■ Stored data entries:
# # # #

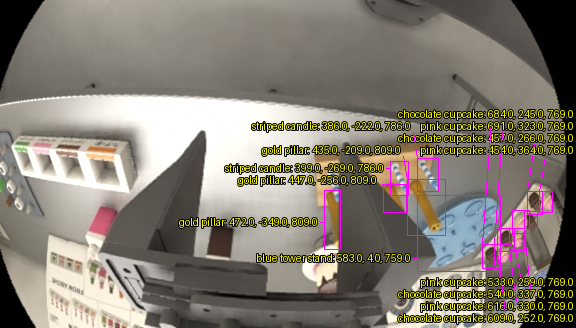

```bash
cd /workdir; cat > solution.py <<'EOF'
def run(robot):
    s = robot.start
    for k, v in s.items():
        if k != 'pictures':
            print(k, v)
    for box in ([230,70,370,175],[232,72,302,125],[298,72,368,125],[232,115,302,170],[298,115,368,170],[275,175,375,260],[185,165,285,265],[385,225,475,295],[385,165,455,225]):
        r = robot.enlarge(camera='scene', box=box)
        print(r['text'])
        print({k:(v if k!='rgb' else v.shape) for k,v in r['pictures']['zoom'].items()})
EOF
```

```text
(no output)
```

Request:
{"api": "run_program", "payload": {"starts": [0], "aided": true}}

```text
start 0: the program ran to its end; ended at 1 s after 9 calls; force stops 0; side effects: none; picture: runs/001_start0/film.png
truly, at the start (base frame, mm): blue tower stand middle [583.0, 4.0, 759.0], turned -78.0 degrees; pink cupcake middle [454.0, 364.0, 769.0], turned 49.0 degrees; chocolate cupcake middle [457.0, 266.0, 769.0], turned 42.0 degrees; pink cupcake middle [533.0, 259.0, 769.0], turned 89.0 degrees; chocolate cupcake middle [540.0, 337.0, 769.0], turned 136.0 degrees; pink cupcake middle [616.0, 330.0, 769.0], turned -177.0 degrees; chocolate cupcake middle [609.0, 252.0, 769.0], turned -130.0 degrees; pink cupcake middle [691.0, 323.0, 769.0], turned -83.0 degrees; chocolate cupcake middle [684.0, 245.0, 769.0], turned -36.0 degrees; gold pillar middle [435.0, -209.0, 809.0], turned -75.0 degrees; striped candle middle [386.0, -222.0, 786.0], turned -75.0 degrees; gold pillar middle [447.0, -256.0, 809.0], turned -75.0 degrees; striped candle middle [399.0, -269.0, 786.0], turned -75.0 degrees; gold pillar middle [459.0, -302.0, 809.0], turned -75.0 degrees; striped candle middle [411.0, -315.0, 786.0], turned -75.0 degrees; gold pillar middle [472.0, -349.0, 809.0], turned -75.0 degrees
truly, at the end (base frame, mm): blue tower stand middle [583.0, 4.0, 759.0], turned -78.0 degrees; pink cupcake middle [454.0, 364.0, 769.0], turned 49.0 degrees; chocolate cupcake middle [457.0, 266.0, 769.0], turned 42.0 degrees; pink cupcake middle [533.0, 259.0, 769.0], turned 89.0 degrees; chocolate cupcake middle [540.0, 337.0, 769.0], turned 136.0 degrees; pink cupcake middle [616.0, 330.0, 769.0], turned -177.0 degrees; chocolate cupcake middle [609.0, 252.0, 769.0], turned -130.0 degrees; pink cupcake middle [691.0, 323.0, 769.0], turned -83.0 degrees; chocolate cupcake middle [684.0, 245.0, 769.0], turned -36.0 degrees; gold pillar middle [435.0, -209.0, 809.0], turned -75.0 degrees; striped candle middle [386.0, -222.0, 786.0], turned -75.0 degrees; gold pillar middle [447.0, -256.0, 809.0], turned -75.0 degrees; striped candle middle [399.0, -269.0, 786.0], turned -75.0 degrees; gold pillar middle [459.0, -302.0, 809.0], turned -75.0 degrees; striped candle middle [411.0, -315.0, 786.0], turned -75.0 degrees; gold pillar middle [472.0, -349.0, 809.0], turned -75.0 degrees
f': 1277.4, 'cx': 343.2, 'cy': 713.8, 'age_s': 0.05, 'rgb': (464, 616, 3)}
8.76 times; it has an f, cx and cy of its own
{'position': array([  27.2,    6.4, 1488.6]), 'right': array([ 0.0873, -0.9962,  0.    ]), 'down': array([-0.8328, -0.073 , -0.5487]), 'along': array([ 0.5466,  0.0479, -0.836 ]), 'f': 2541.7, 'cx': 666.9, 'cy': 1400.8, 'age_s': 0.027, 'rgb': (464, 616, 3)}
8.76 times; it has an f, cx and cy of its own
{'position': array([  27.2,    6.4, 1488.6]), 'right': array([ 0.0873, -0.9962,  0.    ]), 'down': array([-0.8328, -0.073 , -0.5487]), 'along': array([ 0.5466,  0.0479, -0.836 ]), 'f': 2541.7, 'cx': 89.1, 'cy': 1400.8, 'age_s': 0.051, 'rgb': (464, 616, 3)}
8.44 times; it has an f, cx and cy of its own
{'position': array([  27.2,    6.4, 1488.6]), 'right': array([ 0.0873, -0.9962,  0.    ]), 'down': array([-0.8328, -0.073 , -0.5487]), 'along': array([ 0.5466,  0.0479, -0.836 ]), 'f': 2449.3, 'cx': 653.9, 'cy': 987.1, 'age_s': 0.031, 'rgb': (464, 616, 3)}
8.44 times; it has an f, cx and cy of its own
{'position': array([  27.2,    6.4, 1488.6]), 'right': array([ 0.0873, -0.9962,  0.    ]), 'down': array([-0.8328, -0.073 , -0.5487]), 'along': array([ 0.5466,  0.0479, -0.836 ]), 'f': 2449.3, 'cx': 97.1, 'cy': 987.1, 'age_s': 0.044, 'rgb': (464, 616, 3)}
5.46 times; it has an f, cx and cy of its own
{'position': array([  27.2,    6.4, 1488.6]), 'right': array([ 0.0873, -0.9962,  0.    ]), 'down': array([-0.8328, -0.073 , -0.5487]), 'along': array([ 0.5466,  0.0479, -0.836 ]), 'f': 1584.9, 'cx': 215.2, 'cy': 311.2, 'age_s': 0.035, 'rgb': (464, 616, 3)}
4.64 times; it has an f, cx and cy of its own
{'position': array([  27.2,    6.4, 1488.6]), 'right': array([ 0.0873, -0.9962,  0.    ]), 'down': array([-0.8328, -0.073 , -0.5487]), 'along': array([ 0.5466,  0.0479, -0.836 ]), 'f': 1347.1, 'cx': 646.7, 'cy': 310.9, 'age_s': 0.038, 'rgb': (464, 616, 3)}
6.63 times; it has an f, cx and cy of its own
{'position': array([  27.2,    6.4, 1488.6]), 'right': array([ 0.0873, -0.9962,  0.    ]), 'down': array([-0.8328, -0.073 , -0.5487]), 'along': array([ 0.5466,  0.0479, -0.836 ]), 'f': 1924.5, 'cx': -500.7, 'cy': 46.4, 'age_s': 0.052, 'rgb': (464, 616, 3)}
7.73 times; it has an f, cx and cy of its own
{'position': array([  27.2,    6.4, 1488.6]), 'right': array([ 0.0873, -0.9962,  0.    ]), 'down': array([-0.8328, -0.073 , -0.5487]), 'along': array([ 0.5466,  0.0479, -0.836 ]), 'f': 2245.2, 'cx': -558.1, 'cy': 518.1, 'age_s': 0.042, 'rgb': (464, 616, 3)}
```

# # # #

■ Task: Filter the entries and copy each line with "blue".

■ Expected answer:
truly, at the start (base frame, mm): blue tower stand middle [583.0, 4.0, 759.0], turned -78.0 degrees; pink cupcake middle [454.0, 364.0, 769.0], turned 49.0 degrees; chocolate cupcake middle [457.0, 266.0, 769.0], turned 42.0 degrees; pink cupcake middle [533.0, 259.0, 769.0], turned 89.0 degrees; chocolate cupcake middle [540.0, 337.0, 769.0], turned 136.0 degrees; pink cupcake middle [616.0, 330.0, 769.0], turned -177.0 degrees; chocolate cupcake middle [609.0, 252.0, 769.0], turned -130.0 degrees; pink cupcake middle [691.0, 323.0, 769.0], turned -83.0 degrees; chocolate cupcake middle [684.0, 245.0, 769.0], turned -36.0 degrees; gold pillar middle [435.0, -209.0, 809.0], turned -75.0 degrees; striped candle middle [386.0, -222.0, 786.0], turned -75.0 degrees; gold pillar middle [447.0, -256.0, 809.0], turned -75.0 degrees; striped candle middle [399.0, -269.0, 786.0], turned -75.0 degrees; gold pillar middle [459.0, -302.0, 809.0], turned -75.0 degrees; striped candle middle [411.0, -315.0, 786.0], turned -75.0 degrees; gold pillar middle [472.0, -349.0, 809.0], turned -75.0 degrees
truly, at the end (base frame, mm): blue tower stand middle [583.0, 4.0, 759.0], turned -78.0 degrees; pink cupcake middle [454.0, 364.0, 769.0], turned 49.0 degrees; chocolate cupcake middle [457.0, 266.0, 769.0], turned 42.0 degrees; pink cupcake middle [533.0, 259.0, 769.0], turned 89.0 degrees; chocolate cupcake middle [540.0, 337.0, 769.0], turned 136.0 degrees; pink cupcake middle [616.0, 330.0, 769.0], turned -177.0 degrees; chocolate cupcake middle [609.0, 252.0, 769.0], turned -130.0 degrees; pink cupcake middle [691.0, 323.0, 769.0], turned -83.0 degrees; chocolate cupcake middle [684.0, 245.0, 769.0], turned -36.0 degrees; gold pillar middle [435.0, -209.0, 809.0], turned -75.0 degrees; striped candle middle [386.0, -222.0, 786.0], turned -75.0 degrees; gold pillar middle [447.0, -256.0, 809.0], turned -75.0 degrees; striped candle middle [399.0, -269.0, 786.0], turned -75.0 degrees; gold pillar middle [459.0, -302.0, 809.0], turned -75.0 degrees; striped candle middle [411.0, -315.0, 786.0], turned -75.0 degrees; gold pillar middle [472.0, -349.0, 809.0], turned -75.0 degrees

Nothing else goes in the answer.